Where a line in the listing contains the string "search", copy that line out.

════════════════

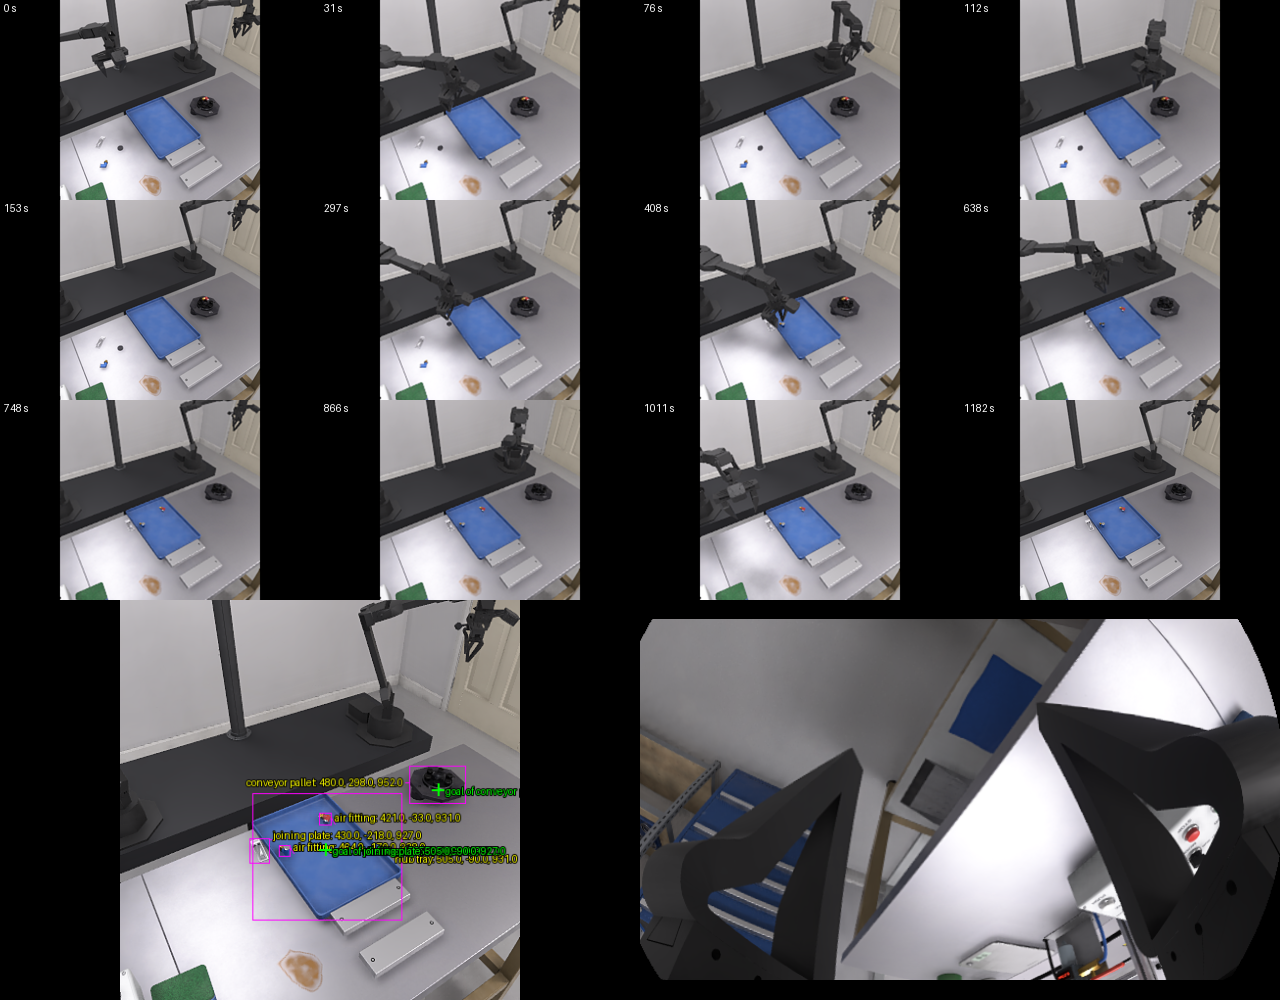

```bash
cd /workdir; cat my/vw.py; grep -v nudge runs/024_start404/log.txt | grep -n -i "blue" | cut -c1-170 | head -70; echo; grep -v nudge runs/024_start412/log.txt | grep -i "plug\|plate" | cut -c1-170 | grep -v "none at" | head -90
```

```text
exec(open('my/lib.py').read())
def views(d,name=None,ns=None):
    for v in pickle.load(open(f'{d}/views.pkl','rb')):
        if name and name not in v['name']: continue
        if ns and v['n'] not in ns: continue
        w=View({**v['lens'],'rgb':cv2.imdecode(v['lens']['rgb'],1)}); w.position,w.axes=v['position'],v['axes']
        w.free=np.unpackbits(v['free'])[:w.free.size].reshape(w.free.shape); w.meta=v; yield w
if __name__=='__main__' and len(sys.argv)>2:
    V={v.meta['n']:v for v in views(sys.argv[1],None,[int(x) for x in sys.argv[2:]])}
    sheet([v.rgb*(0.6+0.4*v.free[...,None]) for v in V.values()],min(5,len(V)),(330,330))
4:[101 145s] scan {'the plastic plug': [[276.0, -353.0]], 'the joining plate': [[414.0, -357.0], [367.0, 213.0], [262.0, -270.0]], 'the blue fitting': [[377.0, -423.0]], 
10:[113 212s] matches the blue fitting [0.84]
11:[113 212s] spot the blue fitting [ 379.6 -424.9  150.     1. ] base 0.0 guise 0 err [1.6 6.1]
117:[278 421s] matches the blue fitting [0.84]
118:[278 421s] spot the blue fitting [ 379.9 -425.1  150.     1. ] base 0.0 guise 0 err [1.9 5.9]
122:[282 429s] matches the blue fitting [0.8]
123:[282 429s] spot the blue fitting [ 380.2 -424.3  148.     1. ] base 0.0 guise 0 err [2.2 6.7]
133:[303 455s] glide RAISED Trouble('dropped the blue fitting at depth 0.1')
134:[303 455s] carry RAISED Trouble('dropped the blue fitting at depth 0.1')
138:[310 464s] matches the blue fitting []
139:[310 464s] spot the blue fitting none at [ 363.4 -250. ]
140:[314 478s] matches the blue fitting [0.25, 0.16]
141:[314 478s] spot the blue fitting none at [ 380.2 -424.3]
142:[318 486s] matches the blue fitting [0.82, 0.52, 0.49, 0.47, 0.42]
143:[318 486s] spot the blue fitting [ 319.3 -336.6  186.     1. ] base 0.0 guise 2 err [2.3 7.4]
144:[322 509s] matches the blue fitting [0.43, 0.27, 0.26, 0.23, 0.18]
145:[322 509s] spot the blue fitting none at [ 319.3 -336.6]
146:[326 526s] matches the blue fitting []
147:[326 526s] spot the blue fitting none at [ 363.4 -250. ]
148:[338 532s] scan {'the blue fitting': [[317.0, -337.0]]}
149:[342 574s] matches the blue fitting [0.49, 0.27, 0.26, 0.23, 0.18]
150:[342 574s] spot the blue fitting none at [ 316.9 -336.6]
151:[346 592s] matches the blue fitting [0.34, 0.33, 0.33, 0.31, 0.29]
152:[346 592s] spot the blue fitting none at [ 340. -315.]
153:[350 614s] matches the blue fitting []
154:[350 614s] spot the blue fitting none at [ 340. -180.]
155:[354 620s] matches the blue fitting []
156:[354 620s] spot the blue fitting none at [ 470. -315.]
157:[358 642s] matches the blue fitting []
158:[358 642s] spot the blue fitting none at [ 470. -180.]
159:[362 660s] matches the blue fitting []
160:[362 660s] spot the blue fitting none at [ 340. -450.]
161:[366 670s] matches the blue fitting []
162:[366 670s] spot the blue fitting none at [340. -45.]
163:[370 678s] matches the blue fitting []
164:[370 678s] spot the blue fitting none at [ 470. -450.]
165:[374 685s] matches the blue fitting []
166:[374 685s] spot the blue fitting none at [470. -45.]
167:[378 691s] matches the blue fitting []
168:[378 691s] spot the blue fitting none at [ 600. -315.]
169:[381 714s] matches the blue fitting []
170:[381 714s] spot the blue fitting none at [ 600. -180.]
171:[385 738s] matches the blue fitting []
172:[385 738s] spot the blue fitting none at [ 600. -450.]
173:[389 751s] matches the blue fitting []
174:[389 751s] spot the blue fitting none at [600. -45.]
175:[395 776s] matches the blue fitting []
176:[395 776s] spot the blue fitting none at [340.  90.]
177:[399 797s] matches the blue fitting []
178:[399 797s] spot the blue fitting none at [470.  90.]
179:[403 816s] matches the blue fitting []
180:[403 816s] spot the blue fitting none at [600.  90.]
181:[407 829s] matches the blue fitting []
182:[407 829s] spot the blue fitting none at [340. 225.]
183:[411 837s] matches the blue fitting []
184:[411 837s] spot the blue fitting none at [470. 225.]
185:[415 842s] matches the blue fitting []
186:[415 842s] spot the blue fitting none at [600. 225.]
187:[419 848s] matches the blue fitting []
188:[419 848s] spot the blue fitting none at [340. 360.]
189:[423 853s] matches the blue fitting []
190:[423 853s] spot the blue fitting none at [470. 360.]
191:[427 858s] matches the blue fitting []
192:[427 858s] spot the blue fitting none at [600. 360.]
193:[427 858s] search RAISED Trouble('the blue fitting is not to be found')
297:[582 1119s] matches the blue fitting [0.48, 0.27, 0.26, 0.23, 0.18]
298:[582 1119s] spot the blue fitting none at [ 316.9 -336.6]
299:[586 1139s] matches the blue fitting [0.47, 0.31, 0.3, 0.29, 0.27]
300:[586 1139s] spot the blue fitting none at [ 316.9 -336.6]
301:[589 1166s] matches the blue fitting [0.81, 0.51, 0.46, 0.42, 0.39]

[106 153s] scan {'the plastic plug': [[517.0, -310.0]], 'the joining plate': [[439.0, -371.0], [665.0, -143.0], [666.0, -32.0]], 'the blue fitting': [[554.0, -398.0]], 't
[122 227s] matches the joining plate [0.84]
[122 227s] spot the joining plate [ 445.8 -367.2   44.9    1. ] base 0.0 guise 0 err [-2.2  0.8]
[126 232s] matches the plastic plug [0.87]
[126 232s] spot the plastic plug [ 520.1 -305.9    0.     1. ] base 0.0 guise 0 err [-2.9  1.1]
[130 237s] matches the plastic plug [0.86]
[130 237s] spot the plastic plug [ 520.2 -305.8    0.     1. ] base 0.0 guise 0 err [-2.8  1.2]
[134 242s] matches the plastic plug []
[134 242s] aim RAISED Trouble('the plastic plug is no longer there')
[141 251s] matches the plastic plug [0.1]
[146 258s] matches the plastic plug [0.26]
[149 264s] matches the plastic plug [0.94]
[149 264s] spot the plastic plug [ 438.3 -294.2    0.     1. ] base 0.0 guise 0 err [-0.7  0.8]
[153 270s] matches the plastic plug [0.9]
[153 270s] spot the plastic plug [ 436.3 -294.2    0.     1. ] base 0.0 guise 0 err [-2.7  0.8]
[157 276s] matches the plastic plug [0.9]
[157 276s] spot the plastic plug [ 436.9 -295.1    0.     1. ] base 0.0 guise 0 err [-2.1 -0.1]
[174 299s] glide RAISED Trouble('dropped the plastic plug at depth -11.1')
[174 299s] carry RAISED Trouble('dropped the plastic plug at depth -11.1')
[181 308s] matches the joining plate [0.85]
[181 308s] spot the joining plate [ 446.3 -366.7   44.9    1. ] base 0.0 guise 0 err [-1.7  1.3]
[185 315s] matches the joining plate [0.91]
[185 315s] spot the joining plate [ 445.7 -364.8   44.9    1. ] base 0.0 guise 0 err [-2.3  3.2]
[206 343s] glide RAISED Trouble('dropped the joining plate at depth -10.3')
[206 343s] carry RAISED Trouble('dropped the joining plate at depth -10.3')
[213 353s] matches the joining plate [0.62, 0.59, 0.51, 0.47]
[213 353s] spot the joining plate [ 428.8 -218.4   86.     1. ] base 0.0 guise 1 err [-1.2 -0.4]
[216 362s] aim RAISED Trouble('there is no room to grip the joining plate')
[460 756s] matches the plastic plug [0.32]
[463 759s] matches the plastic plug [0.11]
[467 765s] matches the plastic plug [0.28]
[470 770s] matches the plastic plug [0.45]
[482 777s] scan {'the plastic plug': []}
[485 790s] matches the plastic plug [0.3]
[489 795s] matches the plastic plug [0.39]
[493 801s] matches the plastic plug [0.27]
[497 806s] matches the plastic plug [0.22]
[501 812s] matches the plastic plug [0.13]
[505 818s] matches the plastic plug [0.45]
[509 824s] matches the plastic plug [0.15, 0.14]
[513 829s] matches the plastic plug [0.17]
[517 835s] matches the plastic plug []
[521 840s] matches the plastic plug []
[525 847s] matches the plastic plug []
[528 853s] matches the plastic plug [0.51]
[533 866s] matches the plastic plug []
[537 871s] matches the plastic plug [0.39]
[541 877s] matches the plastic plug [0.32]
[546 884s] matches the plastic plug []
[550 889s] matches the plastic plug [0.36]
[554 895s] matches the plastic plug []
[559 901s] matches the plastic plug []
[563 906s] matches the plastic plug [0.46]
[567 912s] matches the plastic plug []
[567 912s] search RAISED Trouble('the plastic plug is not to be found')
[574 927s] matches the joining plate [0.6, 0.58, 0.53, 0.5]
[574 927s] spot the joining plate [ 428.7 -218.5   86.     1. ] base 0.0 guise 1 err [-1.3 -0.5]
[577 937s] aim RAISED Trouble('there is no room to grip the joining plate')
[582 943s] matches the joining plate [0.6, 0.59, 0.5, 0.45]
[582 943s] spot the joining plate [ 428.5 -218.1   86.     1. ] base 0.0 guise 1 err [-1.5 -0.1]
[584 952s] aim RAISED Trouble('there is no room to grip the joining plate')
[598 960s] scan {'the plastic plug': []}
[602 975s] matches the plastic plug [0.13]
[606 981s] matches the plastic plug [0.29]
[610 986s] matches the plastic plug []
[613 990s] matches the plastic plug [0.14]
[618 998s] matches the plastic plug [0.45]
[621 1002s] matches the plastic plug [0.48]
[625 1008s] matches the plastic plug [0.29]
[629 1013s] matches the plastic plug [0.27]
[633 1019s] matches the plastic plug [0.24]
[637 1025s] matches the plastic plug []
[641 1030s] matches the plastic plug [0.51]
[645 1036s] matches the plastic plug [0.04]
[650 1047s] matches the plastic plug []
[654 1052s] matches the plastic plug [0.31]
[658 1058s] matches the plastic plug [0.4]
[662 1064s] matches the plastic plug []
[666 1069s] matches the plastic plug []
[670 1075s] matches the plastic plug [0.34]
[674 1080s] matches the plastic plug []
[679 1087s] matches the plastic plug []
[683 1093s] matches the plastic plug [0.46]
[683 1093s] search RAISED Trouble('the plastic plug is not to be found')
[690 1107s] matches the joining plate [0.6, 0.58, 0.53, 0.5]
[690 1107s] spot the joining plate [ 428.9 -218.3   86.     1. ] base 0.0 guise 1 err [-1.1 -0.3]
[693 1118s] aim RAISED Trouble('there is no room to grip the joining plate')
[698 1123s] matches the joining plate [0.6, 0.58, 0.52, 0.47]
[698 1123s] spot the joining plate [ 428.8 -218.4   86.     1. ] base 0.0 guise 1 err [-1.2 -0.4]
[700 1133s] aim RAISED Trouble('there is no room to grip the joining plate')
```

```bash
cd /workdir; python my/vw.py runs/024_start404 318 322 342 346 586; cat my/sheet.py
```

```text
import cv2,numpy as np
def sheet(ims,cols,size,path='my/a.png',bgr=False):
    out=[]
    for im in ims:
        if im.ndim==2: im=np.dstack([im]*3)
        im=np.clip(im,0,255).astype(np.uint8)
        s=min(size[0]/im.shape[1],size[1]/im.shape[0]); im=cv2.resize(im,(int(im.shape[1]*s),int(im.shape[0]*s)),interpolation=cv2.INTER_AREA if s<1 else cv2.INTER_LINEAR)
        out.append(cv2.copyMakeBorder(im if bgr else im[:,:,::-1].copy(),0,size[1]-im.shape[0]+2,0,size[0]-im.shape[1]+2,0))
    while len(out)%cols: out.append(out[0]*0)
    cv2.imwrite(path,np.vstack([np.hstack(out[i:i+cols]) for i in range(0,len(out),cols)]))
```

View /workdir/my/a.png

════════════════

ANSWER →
193:[427 858s] search RAISED Trouble('the blue fitting is not to be found')
[567 912s] search RAISED Trouble('the plastic plug is not to be found')
[683 1093s] search RAISED Trouble('the plastic plug is not to be found')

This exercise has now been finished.